Skema Gross Split Masuk RUU Migas
Badan Legislasi (Baleg) Dewan Perwakilan Rakyat (DPR) telah menyepakati Rancangan Undang-undang Minyak dan Gas Bumi (RUU Migas). Salah satu yang disepakati adalah penerapan skema kontrak kerja sama gross split. Padahal draf awal yang diajukan Komisi VII DPR, tidak ada skema tanpa cost recovery (pengembalian biaya operasional) itu.

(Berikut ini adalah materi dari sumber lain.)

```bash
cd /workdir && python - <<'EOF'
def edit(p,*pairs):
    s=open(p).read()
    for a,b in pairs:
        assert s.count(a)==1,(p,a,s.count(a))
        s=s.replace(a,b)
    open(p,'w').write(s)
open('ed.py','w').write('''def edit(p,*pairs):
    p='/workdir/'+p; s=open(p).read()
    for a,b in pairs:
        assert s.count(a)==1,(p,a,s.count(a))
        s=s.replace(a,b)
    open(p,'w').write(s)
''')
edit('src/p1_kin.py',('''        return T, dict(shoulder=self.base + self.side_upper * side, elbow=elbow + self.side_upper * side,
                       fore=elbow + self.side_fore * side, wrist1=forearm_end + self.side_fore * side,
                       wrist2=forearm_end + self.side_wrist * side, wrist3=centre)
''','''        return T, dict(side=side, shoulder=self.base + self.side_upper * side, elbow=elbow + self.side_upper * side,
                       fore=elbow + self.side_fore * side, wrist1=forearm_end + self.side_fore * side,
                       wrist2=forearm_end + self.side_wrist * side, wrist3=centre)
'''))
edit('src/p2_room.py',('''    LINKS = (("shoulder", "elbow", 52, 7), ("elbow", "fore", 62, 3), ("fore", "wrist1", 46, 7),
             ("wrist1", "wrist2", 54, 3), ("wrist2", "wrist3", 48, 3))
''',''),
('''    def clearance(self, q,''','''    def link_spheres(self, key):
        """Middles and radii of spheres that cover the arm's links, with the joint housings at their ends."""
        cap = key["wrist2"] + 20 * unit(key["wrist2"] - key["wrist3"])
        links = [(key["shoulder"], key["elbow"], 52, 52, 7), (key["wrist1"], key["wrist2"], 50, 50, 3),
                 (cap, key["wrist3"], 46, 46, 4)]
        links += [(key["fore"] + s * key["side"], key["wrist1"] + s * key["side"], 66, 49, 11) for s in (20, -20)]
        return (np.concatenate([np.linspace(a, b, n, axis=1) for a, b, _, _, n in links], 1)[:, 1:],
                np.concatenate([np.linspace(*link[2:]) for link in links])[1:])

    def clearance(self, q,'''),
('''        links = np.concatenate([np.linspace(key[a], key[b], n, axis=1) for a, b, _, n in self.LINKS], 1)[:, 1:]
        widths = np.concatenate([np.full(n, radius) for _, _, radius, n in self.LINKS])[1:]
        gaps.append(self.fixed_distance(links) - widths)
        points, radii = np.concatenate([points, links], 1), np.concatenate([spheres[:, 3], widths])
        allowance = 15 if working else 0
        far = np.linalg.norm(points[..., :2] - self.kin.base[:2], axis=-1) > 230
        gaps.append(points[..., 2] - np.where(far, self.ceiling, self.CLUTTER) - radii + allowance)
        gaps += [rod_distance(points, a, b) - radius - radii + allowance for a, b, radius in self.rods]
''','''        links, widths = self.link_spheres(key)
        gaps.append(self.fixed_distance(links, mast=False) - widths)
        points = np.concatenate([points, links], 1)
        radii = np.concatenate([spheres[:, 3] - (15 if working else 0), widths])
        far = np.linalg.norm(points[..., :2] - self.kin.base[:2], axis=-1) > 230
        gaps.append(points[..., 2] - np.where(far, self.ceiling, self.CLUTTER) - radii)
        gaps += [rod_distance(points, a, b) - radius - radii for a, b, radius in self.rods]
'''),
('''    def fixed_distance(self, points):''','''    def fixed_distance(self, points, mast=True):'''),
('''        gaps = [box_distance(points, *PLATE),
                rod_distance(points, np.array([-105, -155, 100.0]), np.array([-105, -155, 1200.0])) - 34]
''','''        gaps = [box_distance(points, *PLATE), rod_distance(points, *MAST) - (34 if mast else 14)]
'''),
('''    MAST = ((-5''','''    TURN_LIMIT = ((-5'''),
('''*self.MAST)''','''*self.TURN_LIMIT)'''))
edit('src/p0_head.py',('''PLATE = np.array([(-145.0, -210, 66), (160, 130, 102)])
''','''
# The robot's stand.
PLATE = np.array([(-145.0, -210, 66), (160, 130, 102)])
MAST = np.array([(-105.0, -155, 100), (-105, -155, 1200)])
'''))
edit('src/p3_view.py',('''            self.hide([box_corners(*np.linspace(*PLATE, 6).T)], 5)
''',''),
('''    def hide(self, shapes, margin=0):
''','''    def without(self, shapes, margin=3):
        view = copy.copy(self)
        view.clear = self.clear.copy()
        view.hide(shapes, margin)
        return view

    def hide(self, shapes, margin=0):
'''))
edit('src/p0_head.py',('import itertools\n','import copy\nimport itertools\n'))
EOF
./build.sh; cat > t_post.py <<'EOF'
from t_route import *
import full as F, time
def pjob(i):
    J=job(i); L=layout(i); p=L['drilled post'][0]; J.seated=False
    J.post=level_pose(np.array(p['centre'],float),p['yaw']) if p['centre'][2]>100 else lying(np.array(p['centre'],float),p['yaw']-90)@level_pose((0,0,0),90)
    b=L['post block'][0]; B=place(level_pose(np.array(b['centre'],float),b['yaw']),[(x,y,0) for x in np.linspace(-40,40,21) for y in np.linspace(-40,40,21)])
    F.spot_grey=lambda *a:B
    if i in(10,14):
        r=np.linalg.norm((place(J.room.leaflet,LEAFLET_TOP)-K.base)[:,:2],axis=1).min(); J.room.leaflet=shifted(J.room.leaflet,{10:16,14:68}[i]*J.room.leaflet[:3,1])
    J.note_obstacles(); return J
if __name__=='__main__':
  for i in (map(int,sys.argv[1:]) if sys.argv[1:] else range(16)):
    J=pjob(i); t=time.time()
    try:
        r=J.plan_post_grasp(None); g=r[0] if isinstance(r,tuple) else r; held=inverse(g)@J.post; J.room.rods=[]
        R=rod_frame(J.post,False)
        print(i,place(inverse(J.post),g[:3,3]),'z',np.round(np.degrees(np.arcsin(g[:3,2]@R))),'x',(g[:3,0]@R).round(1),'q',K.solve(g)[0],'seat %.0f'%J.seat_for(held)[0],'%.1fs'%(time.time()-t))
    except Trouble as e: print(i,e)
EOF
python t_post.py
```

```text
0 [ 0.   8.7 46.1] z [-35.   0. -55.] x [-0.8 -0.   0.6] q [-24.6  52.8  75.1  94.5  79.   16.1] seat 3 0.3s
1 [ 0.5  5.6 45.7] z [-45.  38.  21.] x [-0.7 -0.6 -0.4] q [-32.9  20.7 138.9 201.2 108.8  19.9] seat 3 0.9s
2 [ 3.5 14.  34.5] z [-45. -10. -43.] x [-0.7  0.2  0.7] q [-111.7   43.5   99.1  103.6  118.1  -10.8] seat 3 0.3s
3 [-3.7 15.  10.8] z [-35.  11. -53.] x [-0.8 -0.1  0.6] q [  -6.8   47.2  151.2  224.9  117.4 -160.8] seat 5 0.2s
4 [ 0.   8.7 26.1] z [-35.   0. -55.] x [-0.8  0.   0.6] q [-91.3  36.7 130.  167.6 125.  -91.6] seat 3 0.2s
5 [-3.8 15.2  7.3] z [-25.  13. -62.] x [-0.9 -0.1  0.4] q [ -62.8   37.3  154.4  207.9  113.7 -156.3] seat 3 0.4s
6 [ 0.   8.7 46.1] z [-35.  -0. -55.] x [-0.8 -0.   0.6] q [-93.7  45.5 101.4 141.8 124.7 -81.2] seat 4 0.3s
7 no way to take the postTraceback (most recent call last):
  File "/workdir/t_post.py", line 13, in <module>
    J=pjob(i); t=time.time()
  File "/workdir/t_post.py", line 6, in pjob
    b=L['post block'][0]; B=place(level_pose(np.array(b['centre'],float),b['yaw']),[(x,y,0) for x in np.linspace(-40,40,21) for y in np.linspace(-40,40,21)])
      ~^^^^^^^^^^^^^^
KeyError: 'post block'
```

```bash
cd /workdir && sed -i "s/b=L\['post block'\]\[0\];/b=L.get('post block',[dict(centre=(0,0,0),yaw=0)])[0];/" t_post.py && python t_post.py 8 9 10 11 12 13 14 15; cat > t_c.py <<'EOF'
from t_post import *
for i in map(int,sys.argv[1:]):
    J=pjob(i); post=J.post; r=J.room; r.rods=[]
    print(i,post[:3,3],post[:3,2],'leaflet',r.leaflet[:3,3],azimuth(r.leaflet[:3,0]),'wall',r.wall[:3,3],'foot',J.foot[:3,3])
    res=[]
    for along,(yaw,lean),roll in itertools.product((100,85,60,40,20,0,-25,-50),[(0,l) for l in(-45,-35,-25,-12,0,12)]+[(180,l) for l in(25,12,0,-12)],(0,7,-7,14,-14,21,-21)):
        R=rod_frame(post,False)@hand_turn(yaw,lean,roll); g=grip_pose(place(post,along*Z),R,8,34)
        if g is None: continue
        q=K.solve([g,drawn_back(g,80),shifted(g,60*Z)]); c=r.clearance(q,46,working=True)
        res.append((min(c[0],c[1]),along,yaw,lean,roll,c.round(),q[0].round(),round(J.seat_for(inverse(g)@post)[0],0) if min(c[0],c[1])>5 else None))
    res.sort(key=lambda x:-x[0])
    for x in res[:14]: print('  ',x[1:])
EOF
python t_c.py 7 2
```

Menurut Wakil Ketua Baleg DPR Totok Daryanto, skema itu dimasukkan agar ada pilihan bagi pemerintah menerapkan bentuk kontrak, selain yang menggunakan cost recovery. "Keduanya diakomodir dalam Undang-undang agar dapat menentukan pilihan yang terbaik untuk kepentingan negara," ujar dia kepada Katadata.co.id, Rabu (12/9).
Dalam RUU Migas, pembahasan kontrak kerja sama tertuang dalam pasal 13. Pasal itu menyebutkan kegiatan usaha hulu migas dilaksanakan Badan Usaha Khusus (BUK) Migas sebagai pemegang kuasa usaha pertambangan baik secara mandiri atau melalui kontrak kerja sama.
Bentuk kontraknya terbagi dalam tiga bentuk, yakni pembagian hasil berdasarkan produksi bruto (gross split), kontrak bagi hasil produksi (PSC) cost recovery, atau bentuk lain. Kontrak yang akan dipilih nantinya harus menguntungkan negara.
Ini berbeda dengan pasal 13 yang diajukan komisi VII DPR. Dalam proposal itu, bentuk kontrak kerja sama hanya berbentuk kontrak bagi hasil produksi atau kontrak lain yang lebih menguntungkan negara.
Ada empat persyaratan dalam skema kontrak itu. Pertama, kepemilikan sumber daya alam sampai pada titik penyerahan tetap di tangan negara yang dikelola oleh pemerintah pusat dikuasakan pengusahaannya pada pemegang kuasa usaha pertambangan, dalam hal ini BUK Migas.
Kedua, dalam hal kontrak kerja sama berbentuk PSC cost recovery, maka pengendalian manajemen operasi kegiatan usaha hulu tetap berada pada pemegang kuasa pertambangan, dalam hal ini pemerintah pusat. Pengendalian manajemen operasi itu terdiri dari pemberian persetujuan atas rencana kerja dan anggaran, rencana pengembangan lapangan, serta pengawasan terhadap realisasi dari rencana tersebut.
Ketiga, adanya evaluasi kontrak kerja sama untuk menjaga agar negara tetap diuntungkan, ini apabila terjadi perubahan harga migas di pasaran dunia. Keempat, jika pejabat BUK Migas membuat kontrak kerja sama yang tidak menguntungkan negara, maka kontrak dapat ditinjau kembali.
Selain itu, RUU Migas yang disepakati Baleg DPR itu mengubah status BUK Migas. Dalam draf terbaru, BUK Migas yang tertuang dalam Pasal 1, pasal 43 sampai 47 disinkronkan dengan UU Nomor 19 Tahun 2003 tentang badan usaha milik negara (BUMN).
Status dan organisasi, misalnya, akan mengikuti ketentuan BUMN. Namun kekhususan BUK Migas yang tidak bertentangan dengan UU BUMN tetap dipertahankan seperti penetuan direktur utama yang perlu konsultasi dengan DPR.
Sebelumnya, Ketua Baleg DPR Supratman Andi Agtas mengatakan, awalnya badan usaha khusus migas berada di bawah Presiden. Akan tetapi, setelah harmonisasi pada rapat panitia kerja, mereka menetapkan posisinya mengikuti UU BUMN. Adapun terkait perusahaan yang akan menjadi BUK Migas, Supratman menyerahkannya kepada pemerintah, apakah Pertamina atau lembaga BUMN baru.
Terkait keberadaan SKK Migas, Totok mengatakan lembaga tersebut akan dibubarkan seiring terbitnya UU Migas. Fungsi SKK Migas lalu melekat pada BUK Migas yang akan berkontrak dengan investor dalam hal ini Kontraktor Kontrak Kerja Sama (KKKS). “Karena masih ada cost recovery,” kata dia.
(Baca: Gross Split Dinilai Tak Signifikan Dongkrak Daya Saing Investasi Migas)
Badan Musyawarah akan membahas draf RUU Migas ini, lalu berlanjut ke rapat paripurna untuk disahkan sebagai inisiatif DPR. Menurut Totok, UU Migas bisa cepat diterbitkan asalkan pemerintah sepakat dengan inisiasi tersebut.